28. Experience with Atrial Pacemaker Wires Implanted During Cardiac Operations

NOEL L. MILLS* and JOHN L. OCHSNER, New Orleans,

Louisiana

Two-hundred and seventy-five patients had implantation of a pacemaker wire on the right atrium at the time of cardiac operation. The operations involved were repair of congenital heart defects and valvular and coronary bypass procedures. Forty-three patients had arrhythmias in the postoperative period-the most common being atrial fibrillation, ventricular premature beats, and atrial flutter. A unipolar wire was implanted in all except 8 patients. Bipolar wires were used for patients who had sinus bradycardia at the conclusion of the operation and left while being atrially paced.

The atrial wire was used also in the postoperative period as an exploring electrode to diagnose atrial arrhythmias. Connection of the atrial wire to the chest electrode of the standard electrocardiograph obtains such information that proper diagnosis and prompt treatment could be instituted.

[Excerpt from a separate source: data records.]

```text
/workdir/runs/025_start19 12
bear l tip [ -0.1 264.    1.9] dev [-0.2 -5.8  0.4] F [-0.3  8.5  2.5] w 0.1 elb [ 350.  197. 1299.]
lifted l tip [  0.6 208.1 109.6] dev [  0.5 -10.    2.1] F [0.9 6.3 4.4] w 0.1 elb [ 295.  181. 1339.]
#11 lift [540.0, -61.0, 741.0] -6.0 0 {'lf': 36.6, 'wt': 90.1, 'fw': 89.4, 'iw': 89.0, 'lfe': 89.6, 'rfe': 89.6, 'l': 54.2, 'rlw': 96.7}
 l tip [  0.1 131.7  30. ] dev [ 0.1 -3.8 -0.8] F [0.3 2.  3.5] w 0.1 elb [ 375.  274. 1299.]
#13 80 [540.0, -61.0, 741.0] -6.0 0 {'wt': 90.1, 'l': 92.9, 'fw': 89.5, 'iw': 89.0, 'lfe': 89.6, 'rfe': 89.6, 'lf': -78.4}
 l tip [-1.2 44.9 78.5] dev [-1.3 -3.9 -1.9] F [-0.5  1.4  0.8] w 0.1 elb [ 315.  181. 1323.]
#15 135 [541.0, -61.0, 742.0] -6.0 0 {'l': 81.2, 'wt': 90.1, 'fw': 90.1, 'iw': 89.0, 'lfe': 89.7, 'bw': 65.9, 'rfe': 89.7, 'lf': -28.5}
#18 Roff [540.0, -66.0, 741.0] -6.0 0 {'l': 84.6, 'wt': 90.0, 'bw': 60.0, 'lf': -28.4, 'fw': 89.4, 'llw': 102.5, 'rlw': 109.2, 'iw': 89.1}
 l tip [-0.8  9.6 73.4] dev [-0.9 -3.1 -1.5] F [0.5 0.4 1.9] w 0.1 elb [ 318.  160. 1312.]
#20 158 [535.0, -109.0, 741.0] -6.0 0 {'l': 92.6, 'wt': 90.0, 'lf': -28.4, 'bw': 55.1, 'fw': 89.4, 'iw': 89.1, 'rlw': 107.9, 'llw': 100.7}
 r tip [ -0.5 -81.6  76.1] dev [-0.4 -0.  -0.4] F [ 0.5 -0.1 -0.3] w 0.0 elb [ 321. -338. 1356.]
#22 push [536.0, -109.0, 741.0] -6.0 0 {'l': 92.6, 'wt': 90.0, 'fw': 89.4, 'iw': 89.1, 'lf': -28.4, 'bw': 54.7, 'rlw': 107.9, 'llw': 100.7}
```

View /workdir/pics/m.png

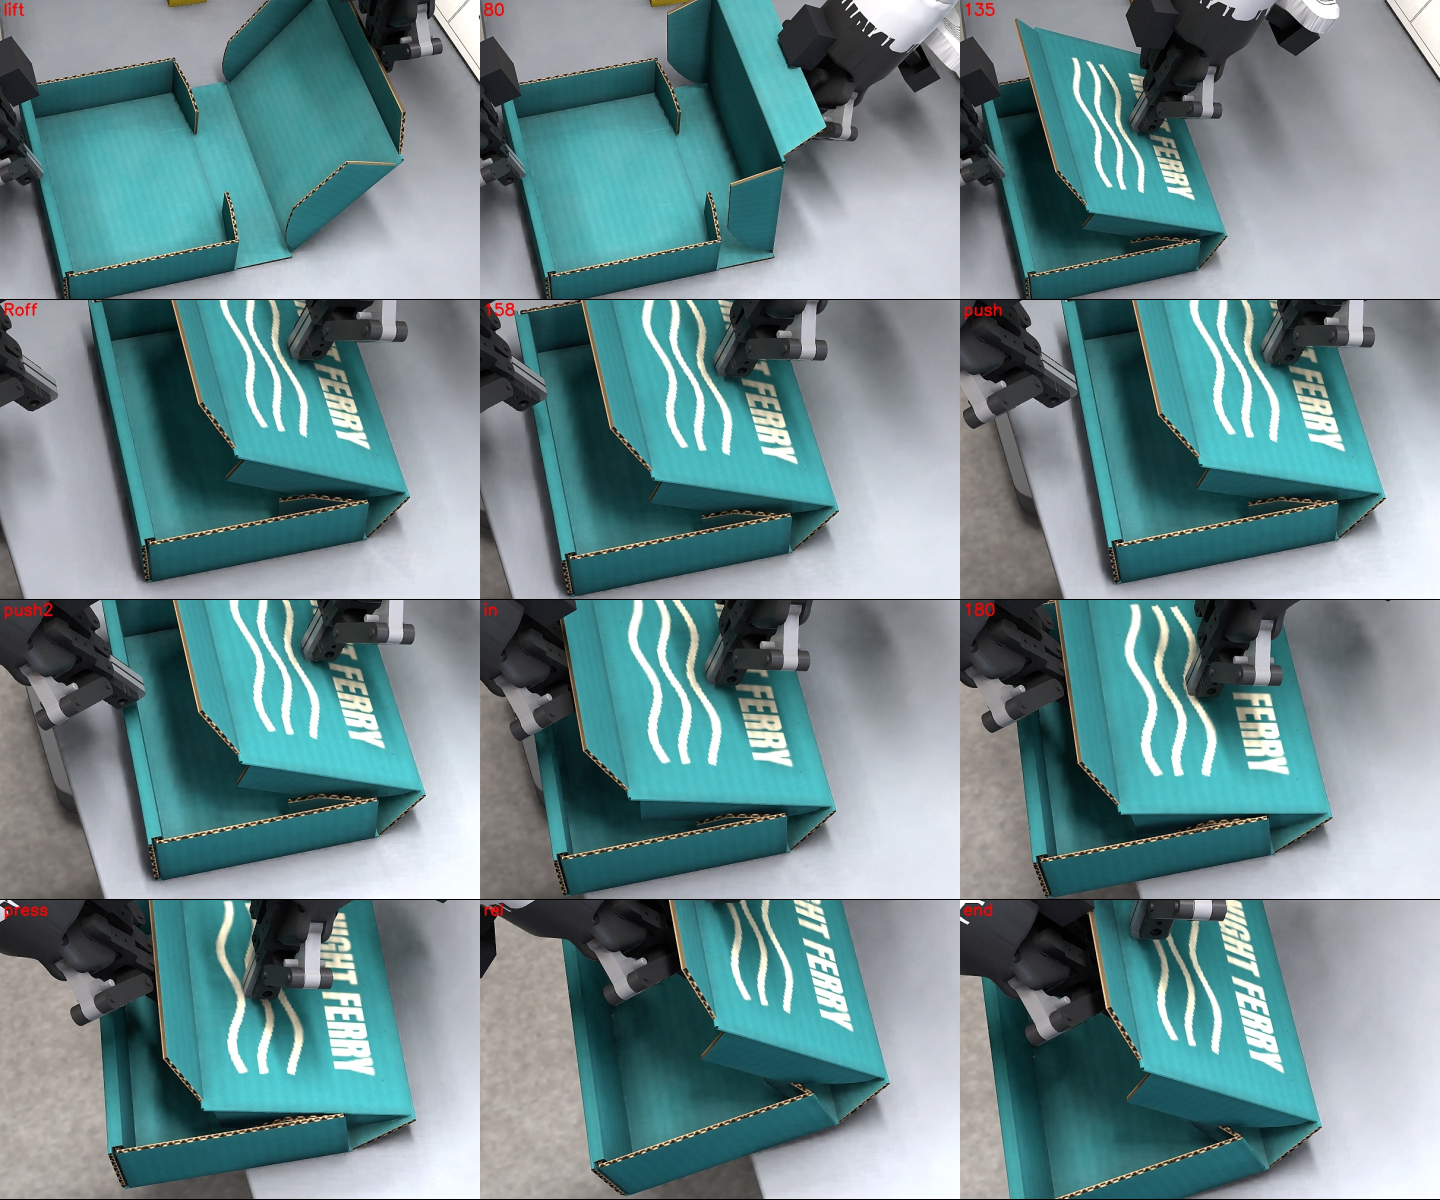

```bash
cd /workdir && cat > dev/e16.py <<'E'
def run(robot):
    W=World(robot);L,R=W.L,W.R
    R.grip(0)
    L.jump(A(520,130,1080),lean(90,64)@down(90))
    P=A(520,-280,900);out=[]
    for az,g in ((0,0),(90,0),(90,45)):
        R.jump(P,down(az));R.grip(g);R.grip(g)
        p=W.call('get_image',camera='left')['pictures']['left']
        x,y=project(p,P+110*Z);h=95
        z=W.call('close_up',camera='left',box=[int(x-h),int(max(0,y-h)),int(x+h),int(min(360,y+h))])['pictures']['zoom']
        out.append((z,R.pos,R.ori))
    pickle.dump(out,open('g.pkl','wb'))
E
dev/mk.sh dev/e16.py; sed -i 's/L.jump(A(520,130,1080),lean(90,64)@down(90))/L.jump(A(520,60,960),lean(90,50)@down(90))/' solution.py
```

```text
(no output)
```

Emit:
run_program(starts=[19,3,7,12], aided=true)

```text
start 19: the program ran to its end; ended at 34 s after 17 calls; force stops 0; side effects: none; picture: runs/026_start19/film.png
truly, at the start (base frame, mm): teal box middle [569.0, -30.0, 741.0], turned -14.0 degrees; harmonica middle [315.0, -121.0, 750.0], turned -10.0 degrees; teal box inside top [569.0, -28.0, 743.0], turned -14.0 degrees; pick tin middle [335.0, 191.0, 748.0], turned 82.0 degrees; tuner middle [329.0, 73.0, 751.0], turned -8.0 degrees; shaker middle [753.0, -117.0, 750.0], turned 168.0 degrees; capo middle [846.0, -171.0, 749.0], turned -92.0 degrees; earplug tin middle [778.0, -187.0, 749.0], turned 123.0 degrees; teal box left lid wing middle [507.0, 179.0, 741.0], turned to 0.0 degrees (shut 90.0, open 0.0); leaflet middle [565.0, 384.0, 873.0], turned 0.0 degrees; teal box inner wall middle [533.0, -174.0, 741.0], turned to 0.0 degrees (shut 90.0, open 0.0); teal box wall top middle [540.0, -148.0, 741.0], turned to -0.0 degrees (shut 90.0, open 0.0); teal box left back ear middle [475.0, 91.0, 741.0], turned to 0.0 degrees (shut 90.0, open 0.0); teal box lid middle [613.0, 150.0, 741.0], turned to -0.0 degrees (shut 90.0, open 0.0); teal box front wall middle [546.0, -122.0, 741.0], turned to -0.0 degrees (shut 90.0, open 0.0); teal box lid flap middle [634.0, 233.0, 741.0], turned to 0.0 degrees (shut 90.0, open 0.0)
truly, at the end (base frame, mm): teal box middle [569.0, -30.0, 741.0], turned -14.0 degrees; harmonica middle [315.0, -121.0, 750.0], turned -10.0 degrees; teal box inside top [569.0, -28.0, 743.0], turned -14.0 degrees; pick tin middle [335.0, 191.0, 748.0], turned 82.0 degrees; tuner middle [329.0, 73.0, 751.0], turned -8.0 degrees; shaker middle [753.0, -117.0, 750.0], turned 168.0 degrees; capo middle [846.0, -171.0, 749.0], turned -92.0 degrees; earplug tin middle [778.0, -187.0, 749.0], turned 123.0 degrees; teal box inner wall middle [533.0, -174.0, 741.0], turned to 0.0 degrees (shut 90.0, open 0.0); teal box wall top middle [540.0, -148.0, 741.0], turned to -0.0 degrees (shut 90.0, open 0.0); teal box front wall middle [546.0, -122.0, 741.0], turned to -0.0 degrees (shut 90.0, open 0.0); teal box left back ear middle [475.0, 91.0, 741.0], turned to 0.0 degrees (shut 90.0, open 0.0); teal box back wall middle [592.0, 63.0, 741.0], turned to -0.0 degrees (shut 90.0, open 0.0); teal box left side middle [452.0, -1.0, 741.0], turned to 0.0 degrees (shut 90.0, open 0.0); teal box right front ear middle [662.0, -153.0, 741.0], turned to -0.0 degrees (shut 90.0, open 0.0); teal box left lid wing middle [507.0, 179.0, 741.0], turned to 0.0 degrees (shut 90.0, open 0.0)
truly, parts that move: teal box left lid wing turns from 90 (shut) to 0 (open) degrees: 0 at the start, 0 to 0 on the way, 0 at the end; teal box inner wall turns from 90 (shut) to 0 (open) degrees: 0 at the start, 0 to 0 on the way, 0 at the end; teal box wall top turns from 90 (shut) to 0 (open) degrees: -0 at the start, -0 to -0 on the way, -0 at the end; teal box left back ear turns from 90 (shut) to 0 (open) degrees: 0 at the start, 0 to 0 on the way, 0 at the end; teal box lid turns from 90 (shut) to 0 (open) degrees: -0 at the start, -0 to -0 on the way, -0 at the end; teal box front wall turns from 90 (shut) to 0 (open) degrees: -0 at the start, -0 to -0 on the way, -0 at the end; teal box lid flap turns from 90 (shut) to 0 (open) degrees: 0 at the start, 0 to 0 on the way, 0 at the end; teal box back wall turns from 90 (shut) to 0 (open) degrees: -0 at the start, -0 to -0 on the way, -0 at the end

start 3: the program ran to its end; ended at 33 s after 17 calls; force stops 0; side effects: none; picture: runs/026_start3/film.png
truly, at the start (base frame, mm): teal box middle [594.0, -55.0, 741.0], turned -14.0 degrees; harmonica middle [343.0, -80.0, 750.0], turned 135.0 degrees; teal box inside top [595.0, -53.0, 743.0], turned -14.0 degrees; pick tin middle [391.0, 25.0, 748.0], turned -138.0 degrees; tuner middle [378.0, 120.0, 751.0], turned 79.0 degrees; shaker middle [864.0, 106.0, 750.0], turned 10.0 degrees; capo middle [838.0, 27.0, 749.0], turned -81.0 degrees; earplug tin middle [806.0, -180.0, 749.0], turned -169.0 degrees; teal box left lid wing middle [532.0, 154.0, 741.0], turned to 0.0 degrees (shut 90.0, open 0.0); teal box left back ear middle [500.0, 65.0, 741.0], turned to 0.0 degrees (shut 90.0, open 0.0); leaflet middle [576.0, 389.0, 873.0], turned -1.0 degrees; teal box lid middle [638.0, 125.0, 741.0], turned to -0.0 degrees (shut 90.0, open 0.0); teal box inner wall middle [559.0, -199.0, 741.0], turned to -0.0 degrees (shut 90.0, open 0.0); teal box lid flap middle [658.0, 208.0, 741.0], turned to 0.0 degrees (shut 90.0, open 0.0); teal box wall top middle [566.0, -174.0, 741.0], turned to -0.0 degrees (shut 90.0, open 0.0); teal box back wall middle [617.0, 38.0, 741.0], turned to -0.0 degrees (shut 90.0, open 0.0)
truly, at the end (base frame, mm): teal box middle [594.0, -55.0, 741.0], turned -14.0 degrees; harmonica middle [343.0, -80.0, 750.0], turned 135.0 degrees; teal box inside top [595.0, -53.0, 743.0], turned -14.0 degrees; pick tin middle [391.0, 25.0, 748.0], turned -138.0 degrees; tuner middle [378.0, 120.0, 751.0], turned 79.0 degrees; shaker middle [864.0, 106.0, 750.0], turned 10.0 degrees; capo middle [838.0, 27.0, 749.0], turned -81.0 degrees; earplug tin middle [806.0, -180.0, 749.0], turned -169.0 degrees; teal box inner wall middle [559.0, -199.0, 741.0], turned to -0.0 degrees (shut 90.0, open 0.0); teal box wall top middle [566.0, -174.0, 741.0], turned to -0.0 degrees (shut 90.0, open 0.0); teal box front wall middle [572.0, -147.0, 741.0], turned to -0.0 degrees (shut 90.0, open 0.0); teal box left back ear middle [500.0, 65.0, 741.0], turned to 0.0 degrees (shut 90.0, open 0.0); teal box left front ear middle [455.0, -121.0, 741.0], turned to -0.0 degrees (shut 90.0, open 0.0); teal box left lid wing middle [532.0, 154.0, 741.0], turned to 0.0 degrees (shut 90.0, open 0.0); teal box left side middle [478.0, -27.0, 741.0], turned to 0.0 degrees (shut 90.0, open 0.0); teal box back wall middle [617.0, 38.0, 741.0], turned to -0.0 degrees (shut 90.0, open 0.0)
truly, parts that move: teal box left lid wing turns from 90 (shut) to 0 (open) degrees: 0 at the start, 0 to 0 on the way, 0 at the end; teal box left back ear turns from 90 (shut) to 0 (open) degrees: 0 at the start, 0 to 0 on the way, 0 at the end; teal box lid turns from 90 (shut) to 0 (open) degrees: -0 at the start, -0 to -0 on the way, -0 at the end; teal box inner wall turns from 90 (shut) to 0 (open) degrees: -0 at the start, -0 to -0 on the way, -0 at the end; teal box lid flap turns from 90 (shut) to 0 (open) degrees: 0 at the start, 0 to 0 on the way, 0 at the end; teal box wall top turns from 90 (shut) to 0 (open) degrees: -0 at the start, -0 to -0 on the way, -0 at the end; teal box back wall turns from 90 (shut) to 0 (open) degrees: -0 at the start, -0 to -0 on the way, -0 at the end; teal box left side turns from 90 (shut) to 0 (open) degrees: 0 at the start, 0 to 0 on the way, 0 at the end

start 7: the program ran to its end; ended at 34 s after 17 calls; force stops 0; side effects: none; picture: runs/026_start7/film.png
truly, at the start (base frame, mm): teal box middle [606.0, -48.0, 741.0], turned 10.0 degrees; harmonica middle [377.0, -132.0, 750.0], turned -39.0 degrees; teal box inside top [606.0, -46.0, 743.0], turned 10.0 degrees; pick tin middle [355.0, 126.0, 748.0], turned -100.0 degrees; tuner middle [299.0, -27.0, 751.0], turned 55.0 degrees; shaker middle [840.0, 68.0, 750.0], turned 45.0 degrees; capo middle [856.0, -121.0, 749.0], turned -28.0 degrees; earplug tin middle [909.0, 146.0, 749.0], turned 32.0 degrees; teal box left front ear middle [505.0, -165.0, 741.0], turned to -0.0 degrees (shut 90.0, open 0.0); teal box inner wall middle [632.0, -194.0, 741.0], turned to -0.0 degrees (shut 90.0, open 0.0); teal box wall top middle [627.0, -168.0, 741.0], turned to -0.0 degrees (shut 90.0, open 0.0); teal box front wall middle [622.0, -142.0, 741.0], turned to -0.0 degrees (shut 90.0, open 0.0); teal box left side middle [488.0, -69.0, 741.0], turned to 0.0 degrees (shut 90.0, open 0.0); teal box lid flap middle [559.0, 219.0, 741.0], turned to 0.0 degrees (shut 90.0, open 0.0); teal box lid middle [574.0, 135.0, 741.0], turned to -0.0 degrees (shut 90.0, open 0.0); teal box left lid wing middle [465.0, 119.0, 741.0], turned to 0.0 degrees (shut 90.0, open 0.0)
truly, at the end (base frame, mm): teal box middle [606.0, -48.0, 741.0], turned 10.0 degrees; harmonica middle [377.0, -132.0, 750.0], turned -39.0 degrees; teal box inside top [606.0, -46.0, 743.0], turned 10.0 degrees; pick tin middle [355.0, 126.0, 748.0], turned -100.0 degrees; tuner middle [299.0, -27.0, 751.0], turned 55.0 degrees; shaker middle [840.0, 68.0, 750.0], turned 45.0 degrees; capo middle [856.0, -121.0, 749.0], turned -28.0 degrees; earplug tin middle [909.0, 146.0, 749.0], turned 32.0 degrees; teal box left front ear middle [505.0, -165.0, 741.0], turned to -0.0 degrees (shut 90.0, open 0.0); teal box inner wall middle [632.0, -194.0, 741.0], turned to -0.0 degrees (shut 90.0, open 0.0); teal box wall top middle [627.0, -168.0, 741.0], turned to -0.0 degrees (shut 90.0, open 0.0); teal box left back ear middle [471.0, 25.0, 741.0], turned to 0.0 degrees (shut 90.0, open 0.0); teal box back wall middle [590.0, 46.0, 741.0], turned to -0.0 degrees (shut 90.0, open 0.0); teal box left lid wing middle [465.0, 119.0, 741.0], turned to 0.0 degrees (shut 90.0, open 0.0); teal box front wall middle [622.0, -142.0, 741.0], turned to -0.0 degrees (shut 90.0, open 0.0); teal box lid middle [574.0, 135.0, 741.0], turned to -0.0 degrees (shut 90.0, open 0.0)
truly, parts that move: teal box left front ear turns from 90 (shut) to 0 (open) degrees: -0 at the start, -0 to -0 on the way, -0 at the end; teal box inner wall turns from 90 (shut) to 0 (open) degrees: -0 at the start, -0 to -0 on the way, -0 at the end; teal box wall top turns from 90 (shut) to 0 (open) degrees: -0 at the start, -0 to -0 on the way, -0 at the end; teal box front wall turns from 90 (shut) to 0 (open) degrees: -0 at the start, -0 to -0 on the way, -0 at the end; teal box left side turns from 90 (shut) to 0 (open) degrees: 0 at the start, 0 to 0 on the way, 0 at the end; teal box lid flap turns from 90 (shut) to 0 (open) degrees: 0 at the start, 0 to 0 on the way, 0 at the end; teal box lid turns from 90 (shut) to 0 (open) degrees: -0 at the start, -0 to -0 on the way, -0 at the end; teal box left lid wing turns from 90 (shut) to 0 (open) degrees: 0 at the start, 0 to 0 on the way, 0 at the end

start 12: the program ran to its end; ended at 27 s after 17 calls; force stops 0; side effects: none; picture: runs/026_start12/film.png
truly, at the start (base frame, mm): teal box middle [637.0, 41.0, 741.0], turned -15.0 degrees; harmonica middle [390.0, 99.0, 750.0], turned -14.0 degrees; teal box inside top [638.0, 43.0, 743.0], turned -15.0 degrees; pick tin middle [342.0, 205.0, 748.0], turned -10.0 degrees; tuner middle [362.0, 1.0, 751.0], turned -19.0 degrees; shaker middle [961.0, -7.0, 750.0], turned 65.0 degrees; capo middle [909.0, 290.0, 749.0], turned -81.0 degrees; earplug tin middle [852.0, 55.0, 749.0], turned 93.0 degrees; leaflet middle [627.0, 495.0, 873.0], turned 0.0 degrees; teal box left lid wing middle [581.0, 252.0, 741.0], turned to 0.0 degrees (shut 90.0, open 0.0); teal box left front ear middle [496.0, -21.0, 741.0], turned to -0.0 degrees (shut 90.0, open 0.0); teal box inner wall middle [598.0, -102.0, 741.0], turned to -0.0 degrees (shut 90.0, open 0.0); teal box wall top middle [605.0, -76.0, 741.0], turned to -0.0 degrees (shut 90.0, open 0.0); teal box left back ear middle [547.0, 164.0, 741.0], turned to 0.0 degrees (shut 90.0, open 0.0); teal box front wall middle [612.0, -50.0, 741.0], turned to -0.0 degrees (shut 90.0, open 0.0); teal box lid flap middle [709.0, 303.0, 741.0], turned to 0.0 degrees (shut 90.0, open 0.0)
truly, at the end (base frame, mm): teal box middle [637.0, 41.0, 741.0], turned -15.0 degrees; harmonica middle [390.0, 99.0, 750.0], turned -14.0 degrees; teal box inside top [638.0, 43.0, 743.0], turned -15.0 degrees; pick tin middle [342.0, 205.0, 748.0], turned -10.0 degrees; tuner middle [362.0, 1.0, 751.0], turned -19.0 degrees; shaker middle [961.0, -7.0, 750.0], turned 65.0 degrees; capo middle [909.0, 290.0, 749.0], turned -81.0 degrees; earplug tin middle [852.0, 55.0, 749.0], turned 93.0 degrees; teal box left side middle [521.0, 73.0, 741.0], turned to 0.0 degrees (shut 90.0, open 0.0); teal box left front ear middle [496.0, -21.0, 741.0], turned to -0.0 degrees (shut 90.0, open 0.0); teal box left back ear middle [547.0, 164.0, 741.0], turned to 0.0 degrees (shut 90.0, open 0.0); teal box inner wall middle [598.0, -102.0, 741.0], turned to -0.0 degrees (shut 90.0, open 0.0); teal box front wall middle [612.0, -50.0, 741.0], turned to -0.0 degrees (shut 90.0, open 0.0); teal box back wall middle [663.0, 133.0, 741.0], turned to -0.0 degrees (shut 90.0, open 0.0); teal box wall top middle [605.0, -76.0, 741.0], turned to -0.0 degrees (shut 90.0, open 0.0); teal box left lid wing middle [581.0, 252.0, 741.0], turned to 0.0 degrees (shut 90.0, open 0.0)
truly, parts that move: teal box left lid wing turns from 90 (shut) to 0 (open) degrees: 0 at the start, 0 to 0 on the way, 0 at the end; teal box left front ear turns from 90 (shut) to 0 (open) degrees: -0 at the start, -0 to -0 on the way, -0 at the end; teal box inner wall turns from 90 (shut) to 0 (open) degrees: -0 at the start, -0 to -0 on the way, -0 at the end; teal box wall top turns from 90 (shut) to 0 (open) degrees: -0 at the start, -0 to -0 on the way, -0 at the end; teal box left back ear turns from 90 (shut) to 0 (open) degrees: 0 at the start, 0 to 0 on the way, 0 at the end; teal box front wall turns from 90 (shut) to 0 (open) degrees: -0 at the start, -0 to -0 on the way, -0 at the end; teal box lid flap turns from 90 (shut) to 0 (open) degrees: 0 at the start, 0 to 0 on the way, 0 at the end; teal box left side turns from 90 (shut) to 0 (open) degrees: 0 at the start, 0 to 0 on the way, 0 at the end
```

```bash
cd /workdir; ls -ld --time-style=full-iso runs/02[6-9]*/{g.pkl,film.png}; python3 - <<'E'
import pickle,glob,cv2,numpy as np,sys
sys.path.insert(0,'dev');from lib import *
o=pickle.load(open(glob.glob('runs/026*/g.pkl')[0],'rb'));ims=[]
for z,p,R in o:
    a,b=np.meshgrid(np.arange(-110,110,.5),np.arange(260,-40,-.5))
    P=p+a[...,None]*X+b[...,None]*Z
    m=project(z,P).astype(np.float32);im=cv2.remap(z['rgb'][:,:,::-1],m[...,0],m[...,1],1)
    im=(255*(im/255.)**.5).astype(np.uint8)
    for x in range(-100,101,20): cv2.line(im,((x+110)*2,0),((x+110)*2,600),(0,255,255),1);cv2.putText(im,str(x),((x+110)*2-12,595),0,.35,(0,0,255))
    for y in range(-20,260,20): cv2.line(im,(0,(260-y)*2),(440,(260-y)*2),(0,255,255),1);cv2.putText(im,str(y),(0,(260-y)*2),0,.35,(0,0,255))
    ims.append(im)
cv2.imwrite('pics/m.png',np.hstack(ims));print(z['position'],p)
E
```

In addition, the electrode was used as an atrial pacer for conversion of flutter to normal sinus rhythm, for sinus bradycardia, and for evaluation of coronary bypass grafts.

In 13 patients implantation of the wire was unsuccessful and in 4 the wires were broken on removal. No early or late sequelae were observed. From our experience we advocate the routine use of atrially implanted electrodes for diagnostic and therapeutic use after cardiac operations.

3:30 P.M. Executive Session (Limited to Active and Senior Members) Regency Ballroom

*By invitation


TUESDAY EVENING, APRIL 17, 1973

7:00 P.M. President's Reception

Regency Ballroom

8:00 P.M. President's Dinner and Dancing

Regency Ballroom

Attendance open to all physicians and their ladies. Tickets must be obtained at the Registration Desk by 5:00 P.M. on Monday, April 16, 1973.